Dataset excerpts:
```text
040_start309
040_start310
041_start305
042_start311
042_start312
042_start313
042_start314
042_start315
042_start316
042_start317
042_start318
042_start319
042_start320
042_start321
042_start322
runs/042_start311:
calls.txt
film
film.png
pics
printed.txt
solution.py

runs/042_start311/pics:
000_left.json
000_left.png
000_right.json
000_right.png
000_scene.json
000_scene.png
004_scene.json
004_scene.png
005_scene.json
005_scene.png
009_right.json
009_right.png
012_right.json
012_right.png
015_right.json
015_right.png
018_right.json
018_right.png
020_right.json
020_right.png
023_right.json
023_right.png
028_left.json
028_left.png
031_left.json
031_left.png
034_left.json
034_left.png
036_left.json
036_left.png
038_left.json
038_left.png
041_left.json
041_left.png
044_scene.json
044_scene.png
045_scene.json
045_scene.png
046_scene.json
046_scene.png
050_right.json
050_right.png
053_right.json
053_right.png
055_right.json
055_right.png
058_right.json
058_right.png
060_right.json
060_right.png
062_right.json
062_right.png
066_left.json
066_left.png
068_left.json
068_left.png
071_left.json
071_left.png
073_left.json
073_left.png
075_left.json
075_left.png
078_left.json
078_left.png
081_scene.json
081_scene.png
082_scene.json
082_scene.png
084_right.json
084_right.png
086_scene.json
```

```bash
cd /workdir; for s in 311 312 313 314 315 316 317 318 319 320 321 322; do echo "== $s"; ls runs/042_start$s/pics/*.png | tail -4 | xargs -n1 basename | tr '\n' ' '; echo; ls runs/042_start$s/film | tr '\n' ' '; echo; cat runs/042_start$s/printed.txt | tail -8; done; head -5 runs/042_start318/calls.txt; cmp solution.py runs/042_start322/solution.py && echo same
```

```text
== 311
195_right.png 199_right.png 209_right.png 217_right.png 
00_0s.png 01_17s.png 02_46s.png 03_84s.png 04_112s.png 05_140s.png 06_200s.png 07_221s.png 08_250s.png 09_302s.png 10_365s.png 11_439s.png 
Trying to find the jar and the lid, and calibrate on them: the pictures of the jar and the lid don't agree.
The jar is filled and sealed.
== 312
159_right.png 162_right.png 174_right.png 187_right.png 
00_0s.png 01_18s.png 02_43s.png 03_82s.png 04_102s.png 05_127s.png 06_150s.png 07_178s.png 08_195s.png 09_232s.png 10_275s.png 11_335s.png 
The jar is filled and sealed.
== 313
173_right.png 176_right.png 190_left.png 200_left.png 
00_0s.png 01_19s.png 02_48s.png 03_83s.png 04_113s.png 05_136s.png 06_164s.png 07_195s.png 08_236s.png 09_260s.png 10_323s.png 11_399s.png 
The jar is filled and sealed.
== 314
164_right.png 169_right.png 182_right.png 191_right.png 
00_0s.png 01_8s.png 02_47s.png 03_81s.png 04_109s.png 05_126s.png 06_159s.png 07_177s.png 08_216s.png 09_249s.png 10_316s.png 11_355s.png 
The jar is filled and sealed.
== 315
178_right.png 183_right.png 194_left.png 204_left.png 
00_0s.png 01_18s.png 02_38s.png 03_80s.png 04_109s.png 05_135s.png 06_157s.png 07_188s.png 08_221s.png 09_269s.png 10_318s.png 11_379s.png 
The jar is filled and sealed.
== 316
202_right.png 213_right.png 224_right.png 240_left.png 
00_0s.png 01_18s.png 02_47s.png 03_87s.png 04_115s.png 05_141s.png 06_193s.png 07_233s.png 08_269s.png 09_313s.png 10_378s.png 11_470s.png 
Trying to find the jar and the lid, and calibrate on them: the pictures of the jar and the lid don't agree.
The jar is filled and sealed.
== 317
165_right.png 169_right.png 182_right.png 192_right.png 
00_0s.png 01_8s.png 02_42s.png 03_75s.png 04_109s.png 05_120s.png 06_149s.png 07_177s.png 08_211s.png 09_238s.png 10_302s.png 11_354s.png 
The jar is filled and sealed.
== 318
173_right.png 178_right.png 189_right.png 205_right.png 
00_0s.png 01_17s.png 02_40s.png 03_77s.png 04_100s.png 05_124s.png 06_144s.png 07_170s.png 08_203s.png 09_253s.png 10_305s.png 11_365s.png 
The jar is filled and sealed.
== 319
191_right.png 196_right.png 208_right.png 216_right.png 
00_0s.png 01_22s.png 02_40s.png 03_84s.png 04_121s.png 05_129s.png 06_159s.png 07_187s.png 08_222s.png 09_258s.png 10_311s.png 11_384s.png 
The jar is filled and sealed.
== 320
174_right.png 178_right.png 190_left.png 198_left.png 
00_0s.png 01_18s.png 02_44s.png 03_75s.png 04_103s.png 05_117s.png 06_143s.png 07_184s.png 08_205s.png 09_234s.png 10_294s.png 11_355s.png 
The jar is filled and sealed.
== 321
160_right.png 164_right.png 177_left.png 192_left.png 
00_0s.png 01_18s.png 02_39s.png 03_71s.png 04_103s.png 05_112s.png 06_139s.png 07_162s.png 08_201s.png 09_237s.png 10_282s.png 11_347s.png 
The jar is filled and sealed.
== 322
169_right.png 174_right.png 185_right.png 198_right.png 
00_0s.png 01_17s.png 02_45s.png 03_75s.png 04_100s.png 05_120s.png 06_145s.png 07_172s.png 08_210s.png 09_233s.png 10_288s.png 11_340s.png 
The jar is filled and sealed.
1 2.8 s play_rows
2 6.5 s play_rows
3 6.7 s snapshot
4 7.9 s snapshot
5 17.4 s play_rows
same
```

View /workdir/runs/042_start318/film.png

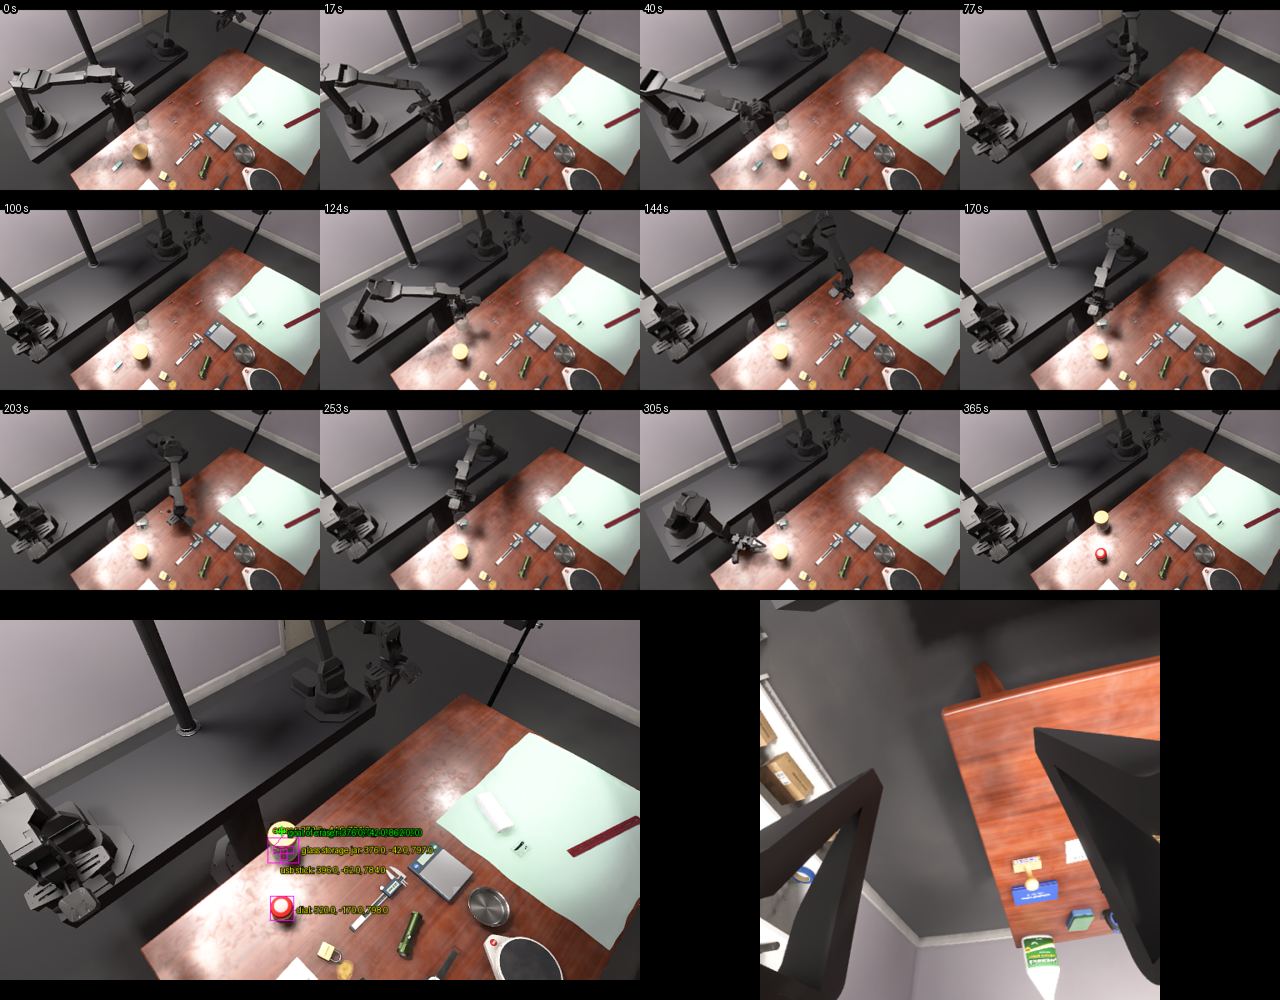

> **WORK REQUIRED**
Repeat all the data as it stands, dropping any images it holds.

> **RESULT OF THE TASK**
```text
040_start309
040_start310
041_start305
042_start311
042_start312
042_start313
042_start314
042_start315
042_start316
042_start317
042_start318
042_start319
042_start320
042_start321
042_start322
runs/042_start311:
calls.txt
film
film.png
pics
printed.txt
solution.py

runs/042_start311/pics:
000_left.json
000_left.png
000_right.json
000_right.png
000_scene.json
000_scene.png
004_scene.json
004_scene.png
005_scene.json
005_scene.png
009_right.json
009_right.png
012_right.json
012_right.png
015_right.json
015_right.png
018_right.json
018_right.png
020_right.json
020_right.png
023_right.json
023_right.png
028_left.json
028_left.png
031_left.json
031_left.png
034_left.json
034_left.png
036_left.json
036_left.png
038_left.json
038_left.png
041_left.json
041_left.png
044_scene.json
044_scene.png
045_scene.json
045_scene.png
046_scene.json
046_scene.png
050_right.json
050_right.png
053_right.json
053_right.png
055_right.json
055_right.png
058_right.json
058_right.png
060_right.json
060_right.png
062_right.json
062_right.png
066_left.json
066_left.png
068_left.json
068_left.png
071_left.json
071_left.png
073_left.json
073_left.png
075_left.json
075_left.png
078_left.json
078_left.png
081_scene.json
081_scene.png
082_scene.json
082_scene.png
084_right.json
084_right.png
086_scene.json
```

```bash
cd /workdir; for s in 311 312 313 314 315 316 317 318 319 320 321 322; do echo "== $s"; ls runs/042_start$s/pics/*.png | tail -4 | xargs -n1 basename | tr '\n' ' '; echo; ls runs/042_start$s/film | tr '\n' ' '; echo; cat runs/042_start$s/printed.txt | tail -8; done; head -5 runs/042_start318/calls.txt; cmp solution.py runs/042_start322/solution.py && echo same
```

```text
== 311
195_right.png 199_right.png 209_right.png 217_right.png 
00_0s.png 01_17s.png 02_46s.png 03_84s.png 04_112s.png 05_140s.png 06_200s.png 07_221s.png 08_250s.png 09_302s.png 10_365s.png 11_439s.png 
Trying to find the jar and the lid, and calibrate on them: the pictures of the jar and the lid don't agree.
The jar is filled and sealed.
== 312
159_right.png 162_right.png 174_right.png 187_right.png 
00_0s.png 01_18s.png 02_43s.png 03_82s.png 04_102s.png 05_127s.png 06_150s.png 07_178s.png 08_195s.png 09_232s.png 10_275s.png 11_335s.png 
The jar is filled and sealed.
== 313
173_right.png 176_right.png 190_left.png 200_left.png 
00_0s.png 01_19s.png 02_48s.png 03_83s.png 04_113s.png 05_136s.png 06_164s.png 07_195s.png 08_236s.png 09_260s.png 10_323s.png 11_399s.png 
The jar is filled and sealed.
== 314
164_right.png 169_right.png 182_right.png 191_right.png 
00_0s.png 01_8s.png 02_47s.png 03_81s.png 04_109s.png 05_126s.png 06_159s.png 07_177s.png 08_216s.png 09_249s.png 10_316s.png 11_355s.png 
The jar is filled and sealed.
== 315
178_right.png 183_right.png 194_left.png 204_left.png 
00_0s.png 01_18s.png 02_38s.png 03_80s.png 04_109s.png 05_135s.png 06_157s.png 07_188s.png 08_221s.png 09_269s.png 10_318s.png 11_379s.png 
The jar is filled and sealed.
== 316
202_right.png 213_right.png 224_right.png 240_left.png 
00_0s.png 01_18s.png 02_47s.png 03_87s.png 04_115s.png 05_141s.png 06_193s.png 07_233s.png 08_269s.png 09_313s.png 10_378s.png 11_470s.png 
Trying to find the jar and the lid, and calibrate on them: the pictures of the jar and the lid don't agree.
The jar is filled and sealed.
== 317
165_right.png 169_right.png 182_right.png 192_right.png 
00_0s.png 01_8s.png 02_42s.png 03_75s.png 04_109s.png 05_120s.png 06_149s.png 07_177s.png 08_211s.png 09_238s.png 10_302s.png 11_354s.png 
The jar is filled and sealed.
== 318
173_right.png 178_right.png 189_right.png 205_right.png 
00_0s.png 01_17s.png 02_40s.png 03_77s.png 04_100s.png 05_124s.png 06_144s.png 07_170s.png 08_203s.png 09_253s.png 10_305s.png 11_365s.png 
The jar is filled and sealed.
== 319
191_right.png 196_right.png 208_right.png 216_right.png 
00_0s.png 01_22s.png 02_40s.png 03_84s.png 04_121s.png 05_129s.png 06_159s.png 07_187s.png 08_222s.png 09_258s.png 10_311s.png 11_384s.png 
The jar is filled and sealed.
== 320
174_right.png 178_right.png 190_left.png 198_left.png 
00_0s.png 01_18s.png 02_44s.png 03_75s.png 04_103s.png 05_117s.png 06_143s.png 07_184s.png 08_205s.png 09_234s.png 10_294s.png 11_355s.png 
The jar is filled and sealed.
== 321
160_right.png 164_right.png 177_left.png 192_left.png 
00_0s.png 01_18s.png 02_39s.png 03_71s.png 04_103s.png 05_112s.png 06_139s.png 07_162s.png 08_201s.png 09_237s.png 10_282s.png 11_347s.png 
The jar is filled and sealed.
== 322
169_right.png 174_right.png 185_right.png 198_right.png 
00_0s.png 01_17s.png 02_45s.png 03_75s.png 04_100s.png 05_120s.png 06_145s.png 07_172s.png 08_210s.png 09_233s.png 10_288s.png 11_340s.png 
The jar is filled and sealed.
1 2.8 s play_rows
2 6.5 s play_rows
3 6.7 s snapshot
4 7.9 s snapshot
5 17.4 s play_rows
same
```

View /workdir/runs/042_start318/film.png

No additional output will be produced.